During the 16 bit era, size does matter. However, via the 8 bit era titles such as Star Raiders on the Atari 8 bit computer was and looked fantastic being only 8 kb size. Also, excite bike on the Nes was like 14kb. So, a one megabit, 128 kb cartridge sounds massive in comparison.
Fun fact: megabits are not megabytes. It takes 8 megabits to make a megabyte. So that 8 megabit power is just actually just a mere megabyte of data. And a single megabit?-125 kilobytes.Imagine that in a world where modern console games span gigabytes upon gigabytes of data. It’s unclear to me why consoles ever chose to market their games by an unconventional metric, but I’d assume it’s because 8 megabits seems sexier than a single megabyte, perhaps?
The one time I remember bothering to complete Fatal Labyrinth I did so a little by fluke.

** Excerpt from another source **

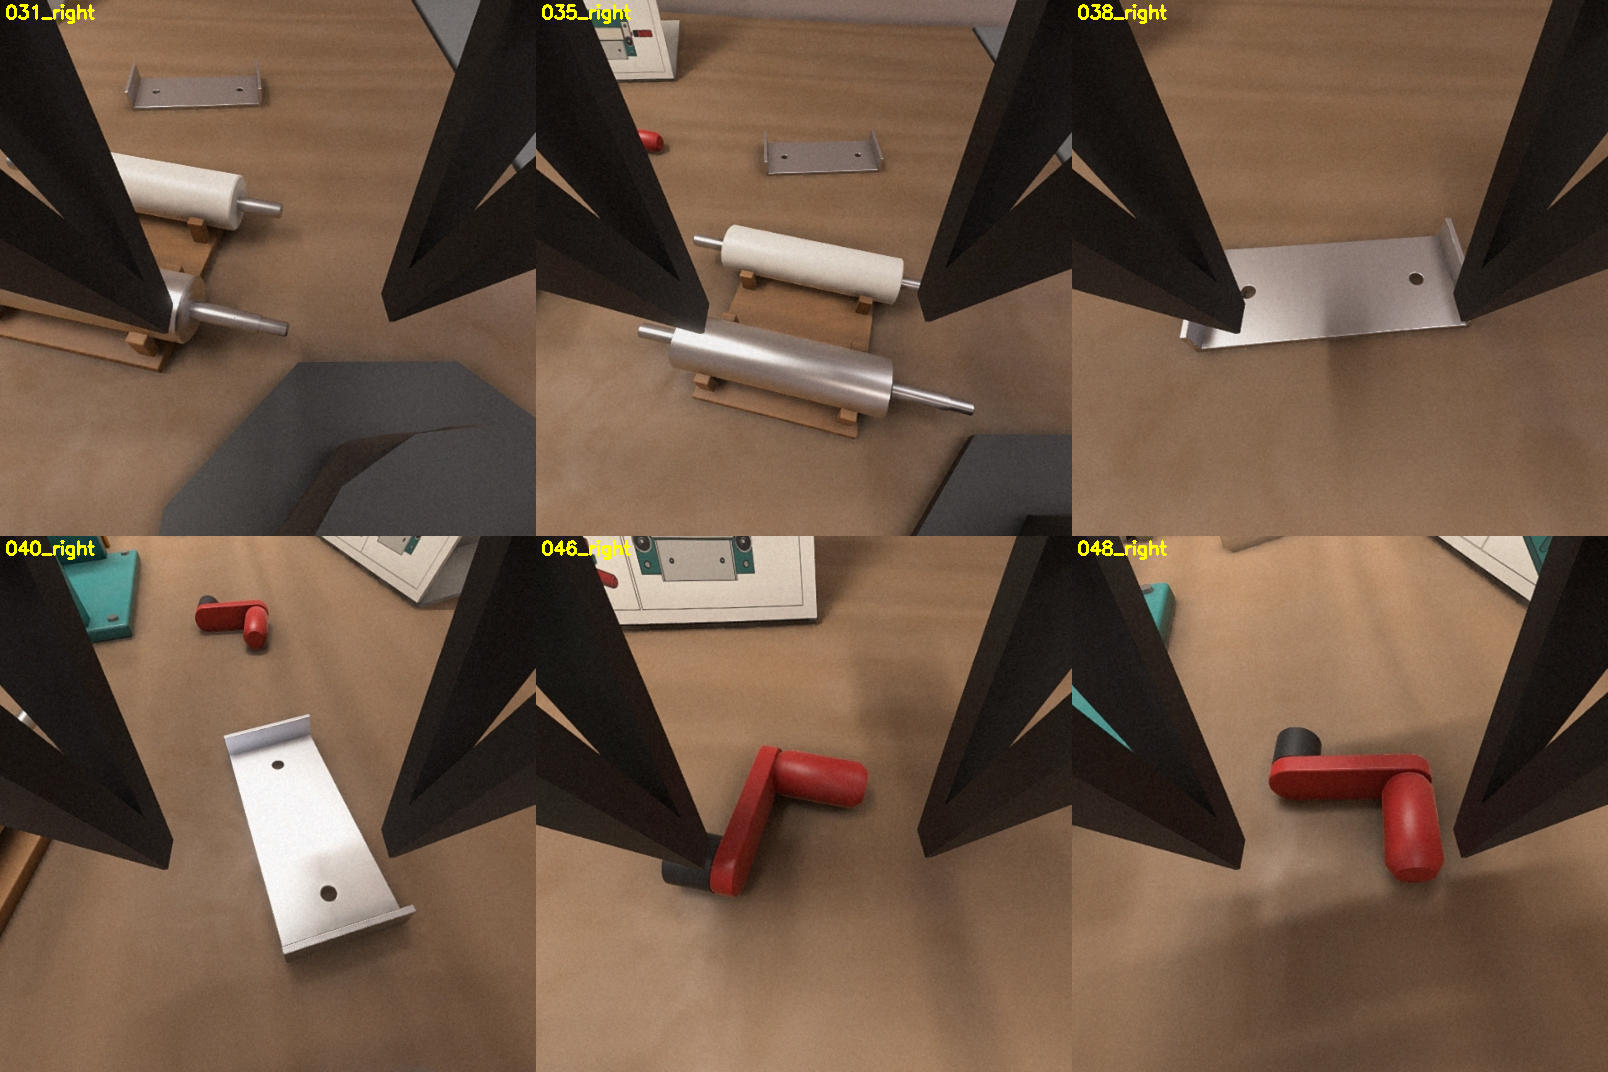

I got to the final floor, but the monsters were kind of wrecking me then one of the mobs which cause you to be teleported about hit me with that spell. I got teleported to the end game item, took it and ran up the final set of stairs. The Dragon thing was easier than I expected it to be.
honestly never played colums until picking up both columns and super columns for game gear at my local used shop last year... and waiting until the Analogue pocket order came in with game gear adapter to play em - great games. I still have my childhood game gear and all games and manuals from the ones purchased new and rando game gear games ive bought from used stores over the years since.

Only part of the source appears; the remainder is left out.